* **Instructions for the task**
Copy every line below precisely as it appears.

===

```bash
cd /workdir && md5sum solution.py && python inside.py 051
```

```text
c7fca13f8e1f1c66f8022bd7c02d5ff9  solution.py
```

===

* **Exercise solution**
```bash
cd /workdir && md5sum solution.py && python inside.py 051
```

```text
c7fca13f8e1f1c66f8022bd7c02d5ff9  solution.py
```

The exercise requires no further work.